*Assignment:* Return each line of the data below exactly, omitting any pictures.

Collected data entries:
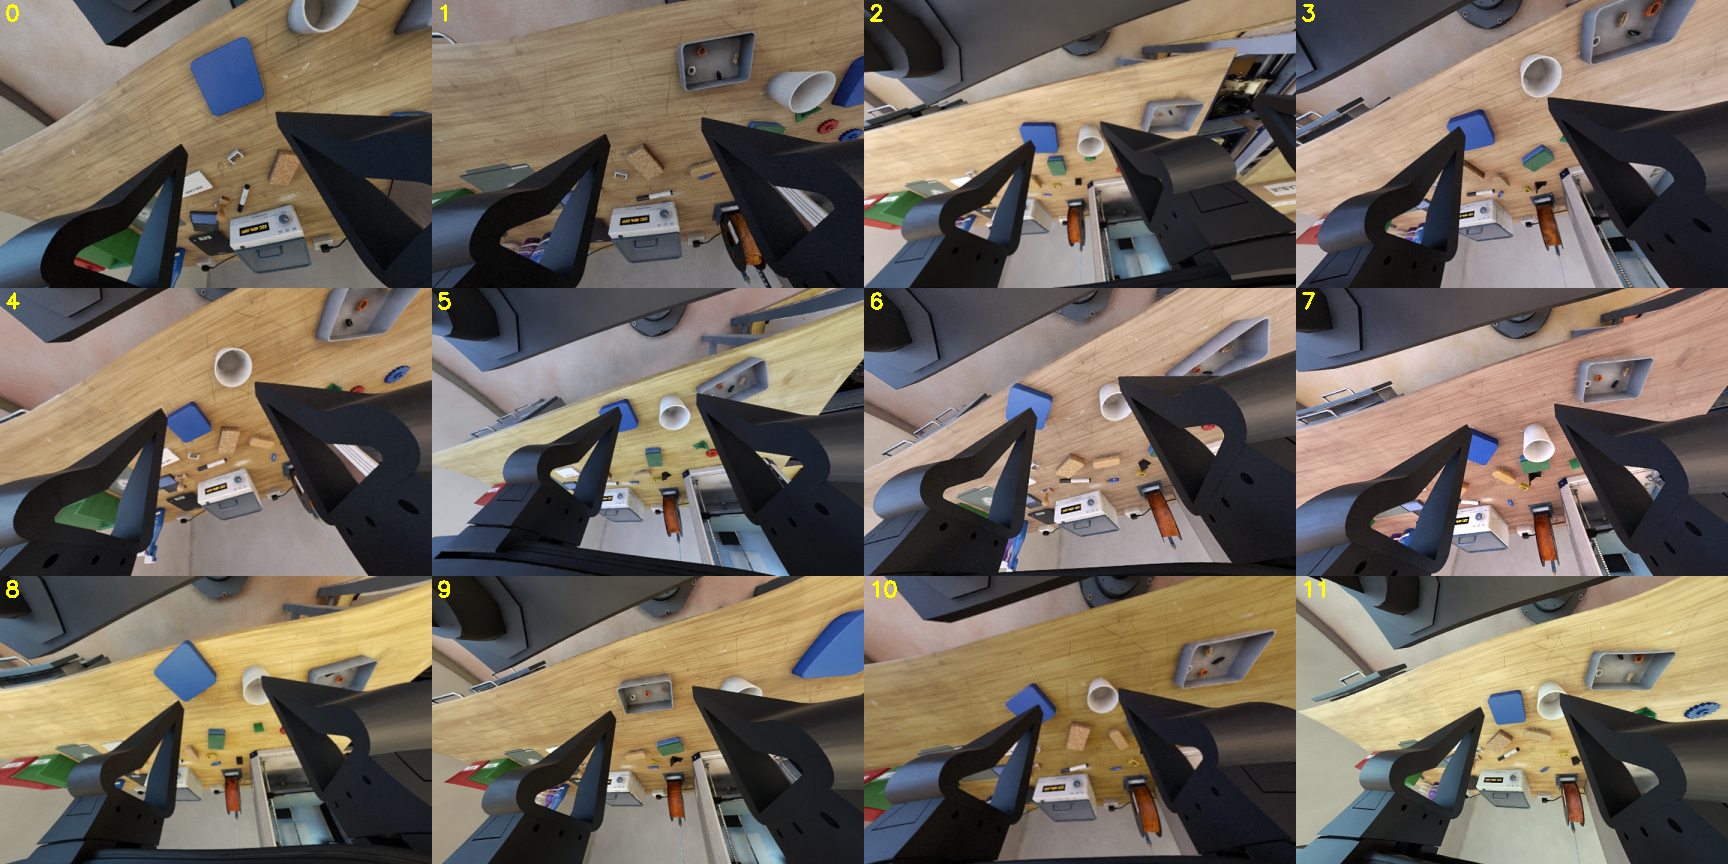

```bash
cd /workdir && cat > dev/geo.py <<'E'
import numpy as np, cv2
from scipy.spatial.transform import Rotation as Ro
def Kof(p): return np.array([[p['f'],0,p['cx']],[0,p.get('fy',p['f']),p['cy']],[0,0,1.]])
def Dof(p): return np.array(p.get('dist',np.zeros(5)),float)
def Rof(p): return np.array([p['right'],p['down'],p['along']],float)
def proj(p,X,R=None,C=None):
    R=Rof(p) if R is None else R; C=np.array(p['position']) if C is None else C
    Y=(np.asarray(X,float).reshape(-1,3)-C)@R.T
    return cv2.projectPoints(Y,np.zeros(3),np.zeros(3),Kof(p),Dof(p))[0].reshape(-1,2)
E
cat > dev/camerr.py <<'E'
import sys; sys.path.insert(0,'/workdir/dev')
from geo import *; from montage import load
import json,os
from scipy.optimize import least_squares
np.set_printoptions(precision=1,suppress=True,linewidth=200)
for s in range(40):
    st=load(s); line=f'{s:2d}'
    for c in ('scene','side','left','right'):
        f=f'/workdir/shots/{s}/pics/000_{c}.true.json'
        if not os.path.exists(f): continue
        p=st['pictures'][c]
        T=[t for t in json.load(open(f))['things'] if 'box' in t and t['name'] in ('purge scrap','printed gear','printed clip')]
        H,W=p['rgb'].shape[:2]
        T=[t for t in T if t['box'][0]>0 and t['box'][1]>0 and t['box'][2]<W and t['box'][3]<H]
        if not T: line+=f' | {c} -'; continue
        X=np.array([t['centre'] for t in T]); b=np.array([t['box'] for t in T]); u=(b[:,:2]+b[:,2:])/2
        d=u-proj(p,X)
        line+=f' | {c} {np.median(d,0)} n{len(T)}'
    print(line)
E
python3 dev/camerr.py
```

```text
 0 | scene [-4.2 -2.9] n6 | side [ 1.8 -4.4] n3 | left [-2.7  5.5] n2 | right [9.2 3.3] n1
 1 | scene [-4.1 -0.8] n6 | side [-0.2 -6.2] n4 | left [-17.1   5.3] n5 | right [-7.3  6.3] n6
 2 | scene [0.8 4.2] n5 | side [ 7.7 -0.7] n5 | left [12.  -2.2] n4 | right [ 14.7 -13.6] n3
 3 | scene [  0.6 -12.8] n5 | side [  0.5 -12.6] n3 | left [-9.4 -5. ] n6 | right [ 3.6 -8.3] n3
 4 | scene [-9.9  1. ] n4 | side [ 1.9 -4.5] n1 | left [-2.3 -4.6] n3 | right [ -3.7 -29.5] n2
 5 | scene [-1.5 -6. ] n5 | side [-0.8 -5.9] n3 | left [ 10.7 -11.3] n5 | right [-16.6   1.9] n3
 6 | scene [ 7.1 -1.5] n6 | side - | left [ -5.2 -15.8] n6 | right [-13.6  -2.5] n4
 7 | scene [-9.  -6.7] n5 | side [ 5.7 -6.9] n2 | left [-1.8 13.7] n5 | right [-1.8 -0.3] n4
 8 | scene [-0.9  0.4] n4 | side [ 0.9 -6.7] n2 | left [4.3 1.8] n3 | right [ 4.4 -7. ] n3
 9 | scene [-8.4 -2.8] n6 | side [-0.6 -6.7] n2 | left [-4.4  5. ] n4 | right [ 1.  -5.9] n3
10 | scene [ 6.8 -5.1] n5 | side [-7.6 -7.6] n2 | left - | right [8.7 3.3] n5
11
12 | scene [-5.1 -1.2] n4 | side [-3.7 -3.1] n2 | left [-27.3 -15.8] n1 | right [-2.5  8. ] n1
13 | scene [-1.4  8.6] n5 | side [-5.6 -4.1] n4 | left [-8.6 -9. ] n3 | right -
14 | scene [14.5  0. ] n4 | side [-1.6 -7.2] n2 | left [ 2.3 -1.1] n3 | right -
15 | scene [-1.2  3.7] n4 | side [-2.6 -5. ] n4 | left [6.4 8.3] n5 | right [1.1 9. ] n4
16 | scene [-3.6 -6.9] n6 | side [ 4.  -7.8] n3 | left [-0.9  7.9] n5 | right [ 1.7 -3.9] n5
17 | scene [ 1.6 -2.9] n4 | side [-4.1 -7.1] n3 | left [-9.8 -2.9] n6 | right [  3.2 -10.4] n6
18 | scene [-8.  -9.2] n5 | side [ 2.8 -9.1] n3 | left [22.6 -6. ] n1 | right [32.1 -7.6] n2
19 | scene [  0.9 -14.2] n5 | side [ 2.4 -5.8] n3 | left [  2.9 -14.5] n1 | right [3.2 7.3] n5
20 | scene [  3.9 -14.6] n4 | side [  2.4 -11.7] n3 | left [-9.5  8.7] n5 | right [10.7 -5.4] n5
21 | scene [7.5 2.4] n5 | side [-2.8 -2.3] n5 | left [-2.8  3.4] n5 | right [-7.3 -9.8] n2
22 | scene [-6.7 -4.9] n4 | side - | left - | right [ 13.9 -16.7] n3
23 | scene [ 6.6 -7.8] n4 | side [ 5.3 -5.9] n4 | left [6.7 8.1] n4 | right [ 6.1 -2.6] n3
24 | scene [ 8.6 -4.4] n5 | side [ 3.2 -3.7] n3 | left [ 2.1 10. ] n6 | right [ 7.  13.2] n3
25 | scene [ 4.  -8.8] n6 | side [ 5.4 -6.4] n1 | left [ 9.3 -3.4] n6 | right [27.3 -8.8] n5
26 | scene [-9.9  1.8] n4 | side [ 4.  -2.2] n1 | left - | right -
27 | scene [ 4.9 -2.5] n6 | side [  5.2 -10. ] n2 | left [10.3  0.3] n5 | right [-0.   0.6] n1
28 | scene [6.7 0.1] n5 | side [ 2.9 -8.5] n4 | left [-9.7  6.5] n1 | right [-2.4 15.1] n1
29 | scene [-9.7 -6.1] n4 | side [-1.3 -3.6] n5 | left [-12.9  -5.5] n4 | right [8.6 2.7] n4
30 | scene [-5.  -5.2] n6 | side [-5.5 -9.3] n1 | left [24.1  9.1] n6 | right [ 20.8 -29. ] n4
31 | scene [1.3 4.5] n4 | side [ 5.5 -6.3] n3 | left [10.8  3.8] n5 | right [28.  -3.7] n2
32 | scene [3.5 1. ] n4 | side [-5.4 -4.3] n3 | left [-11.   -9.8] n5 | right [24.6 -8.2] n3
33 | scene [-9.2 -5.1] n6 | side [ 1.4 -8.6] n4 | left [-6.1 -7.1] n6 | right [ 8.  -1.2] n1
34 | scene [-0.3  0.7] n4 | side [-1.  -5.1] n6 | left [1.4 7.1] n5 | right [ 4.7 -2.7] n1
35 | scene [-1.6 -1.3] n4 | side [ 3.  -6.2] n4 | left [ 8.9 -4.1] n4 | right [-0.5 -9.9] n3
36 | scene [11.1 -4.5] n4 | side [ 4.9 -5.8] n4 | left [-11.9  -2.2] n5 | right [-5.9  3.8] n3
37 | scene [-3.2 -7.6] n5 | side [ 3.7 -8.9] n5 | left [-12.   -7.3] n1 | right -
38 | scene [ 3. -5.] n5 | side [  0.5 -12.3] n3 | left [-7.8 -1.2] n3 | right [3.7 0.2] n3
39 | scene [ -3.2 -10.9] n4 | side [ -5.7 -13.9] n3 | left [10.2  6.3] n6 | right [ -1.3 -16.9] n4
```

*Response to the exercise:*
```bash
cd /workdir && cat > dev/geo.py <<'E'
import numpy as np, cv2
from scipy.spatial.transform import Rotation as Ro
def Kof(p): return np.array([[p['f'],0,p['cx']],[0,p.get('fy',p['f']),p['cy']],[0,0,1.]])
def Dof(p): return np.array(p.get('dist',np.zeros(5)),float)
def Rof(p): return np.array([p['right'],p['down'],p['along']],float)
def proj(p,X,R=None,C=None):
    R=Rof(p) if R is None else R; C=np.array(p['position']) if C is None else C
    Y=(np.asarray(X,float).reshape(-1,3)-C)@R.T
    return cv2.projectPoints(Y,np.zeros(3),np.zeros(3),Kof(p),Dof(p))[0].reshape(-1,2)
E
cat > dev/camerr.py <<'E'
import sys; sys.path.insert(0,'/workdir/dev')
from geo import *; from montage import load
import json,os
from scipy.optimize import least_squares
np.set_printoptions(precision=1,suppress=True,linewidth=200)
for s in range(40):
    st=load(s); line=f'{s:2d}'
    for c in ('scene','side','left','right'):
        f=f'/workdir/shots/{s}/pics/000_{c}.true.json'
        if not os.path.exists(f): continue
        p=st['pictures'][c]
        T=[t for t in json.load(open(f))['things'] if 'box' in t and t['name'] in ('purge scrap','printed gear','printed clip')]
        H,W=p['rgb'].shape[:2]
        T=[t for t in T if t['box'][0]>0 and t['box'][1]>0 and t['box'][2]<W and t['box'][3]<H]
        if not T: line+=f' | {c} -'; continue
        X=np.array([t['centre'] for t in T]); b=np.array([t['box'] for t in T]); u=(b[:,:2]+b[:,2:])/2
        d=u-proj(p,X)
        line+=f' | {c} {np.median(d,0)} n{len(T)}'
    print(line)
E
python3 dev/camerr.py
```

```text
 0 | scene [-4.2 -2.9] n6 | side [ 1.8 -4.4] n3 | left [-2.7  5.5] n2 | right [9.2 3.3] n1
 1 | scene [-4.1 -0.8] n6 | side [-0.2 -6.2] n4 | left [-17.1   5.3] n5 | right [-7.3  6.3] n6
 2 | scene [0.8 4.2] n5 | side [ 7.7 -0.7] n5 | left [12.  -2.2] n4 | right [ 14.7 -13.6] n3
 3 | scene [  0.6 -12.8] n5 | side [  0.5 -12.6] n3 | left [-9.4 -5. ] n6 | right [ 3.6 -8.3] n3
 4 | scene [-9.9  1. ] n4 | side [ 1.9 -4.5] n1 | left [-2.3 -4.6] n3 | right [ -3.7 -29.5] n2
 5 | scene [-1.5 -6. ] n5 | side [-0.8 -5.9] n3 | left [ 10.7 -11.3] n5 | right [-16.6   1.9] n3
 6 | scene [ 7.1 -1.5] n6 | side - | left [ -5.2 -15.8] n6 | right [-13.6  -2.5] n4
 7 | scene [-9.  -6.7] n5 | side [ 5.7 -6.9] n2 | left [-1.8 13.7] n5 | right [-1.8 -0.3] n4
 8 | scene [-0.9  0.4] n4 | side [ 0.9 -6.7] n2 | left [4.3 1.8] n3 | right [ 4.4 -7. ] n3
 9 | scene [-8.4 -2.8] n6 | side [-0.6 -6.7] n2 | left [-4.4  5. ] n4 | right [ 1.  -5.9] n3
10 | scene [ 6.8 -5.1] n5 | side [-7.6 -7.6] n2 | left - | right [8.7 3.3] n5
11
12 | scene [-5.1 -1.2] n4 | side [-3.7 -3.1] n2 | left [-27.3 -15.8] n1 | right [-2.5  8. ] n1
13 | scene [-1.4  8.6] n5 | side [-5.6 -4.1] n4 | left [-8.6 -9. ] n3 | right -
14 | scene [14.5  0. ] n4 | side [-1.6 -7.2] n2 | left [ 2.3 -1.1] n3 | right -
15 | scene [-1.2  3.7] n4 | side [-2.6 -5. ] n4 | left [6.4 8.3] n5 | right [1.1 9. ] n4
16 | scene [-3.6 -6.9] n6 | side [ 4.  -7.8] n3 | left [-0.9  7.9] n5 | right [ 1.7 -3.9] n5
17 | scene [ 1.6 -2.9] n4 | side [-4.1 -7.1] n3 | left [-9.8 -2.9] n6 | right [  3.2 -10.4] n6
18 | scene [-8.  -9.2] n5 | side [ 2.8 -9.1] n3 | left [22.6 -6. ] n1 | right [32.1 -7.6] n2
19 | scene [  0.9 -14.2] n5 | side [ 2.4 -5.8] n3 | left [  2.9 -14.5] n1 | right [3.2 7.3] n5
20 | scene [  3.9 -14.6] n4 | side [  2.4 -11.7] n3 | left [-9.5  8.7] n5 | right [10.7 -5.4] n5
21 | scene [7.5 2.4] n5 | side [-2.8 -2.3] n5 | left [-2.8  3.4] n5 | right [-7.3 -9.8] n2
22 | scene [-6.7 -4.9] n4 | side - | left - | right [ 13.9 -16.7] n3
23 | scene [ 6.6 -7.8] n4 | side [ 5.3 -5.9] n4 | left [6.7 8.1] n4 | right [ 6.1 -2.6] n3
24 | scene [ 8.6 -4.4] n5 | side [ 3.2 -3.7] n3 | left [ 2.1 10. ] n6 | right [ 7.  13.2] n3
25 | scene [ 4.  -8.8] n6 | side [ 5.4 -6.4] n1 | left [ 9.3 -3.4] n6 | right [27.3 -8.8] n5
26 | scene [-9.9  1.8] n4 | side [ 4.  -2.2] n1 | left - | right -
27 | scene [ 4.9 -2.5] n6 | side [  5.2 -10. ] n2 | left [10.3  0.3] n5 | right [-0.   0.6] n1
28 | scene [6.7 0.1] n5 | side [ 2.9 -8.5] n4 | left [-9.7  6.5] n1 | right [-2.4 15.1] n1
29 | scene [-9.7 -6.1] n4 | side [-1.3 -3.6] n5 | left [-12.9  -5.5] n4 | right [8.6 2.7] n4
30 | scene [-5.  -5.2] n6 | side [-5.5 -9.3] n1 | left [24.1  9.1] n6 | right [ 20.8 -29. ] n4
31 | scene [1.3 4.5] n4 | side [ 5.5 -6.3] n3 | left [10.8  3.8] n5 | right [28.  -3.7] n2
32 | scene [3.5 1. ] n4 | side [-5.4 -4.3] n3 | left [-11.   -9.8] n5 | right [24.6 -8.2] n3
33 | scene [-9.2 -5.1] n6 | side [ 1.4 -8.6] n4 | left [-6.1 -7.1] n6 | right [ 8.  -1.2] n1
34 | scene [-0.3  0.7] n4 | side [-1.  -5.1] n6 | left [1.4 7.1] n5 | right [ 4.7 -2.7] n1
35 | scene [-1.6 -1.3] n4 | side [ 3.  -6.2] n4 | left [ 8.9 -4.1] n4 | right [-0.5 -9.9] n3
36 | scene [11.1 -4.5] n4 | side [ 4.9 -5.8] n4 | left [-11.9  -2.2] n5 | right [-5.9  3.8] n3
37 | scene [-3.2 -7.6] n5 | side [ 3.7 -8.9] n5 | left [-12.   -7.3] n1 | right -
38 | scene [ 3. -5.] n5 | side [  0.5 -12.3] n3 | left [-7.8 -1.2] n3 | right [3.7 0.2] n3
39 | scene [ -3.2 -10.9] n4 | side [ -5.7 -13.9] n3 | left [10.2  6.3] n6 | right [ -1.3 -16.9] n4
```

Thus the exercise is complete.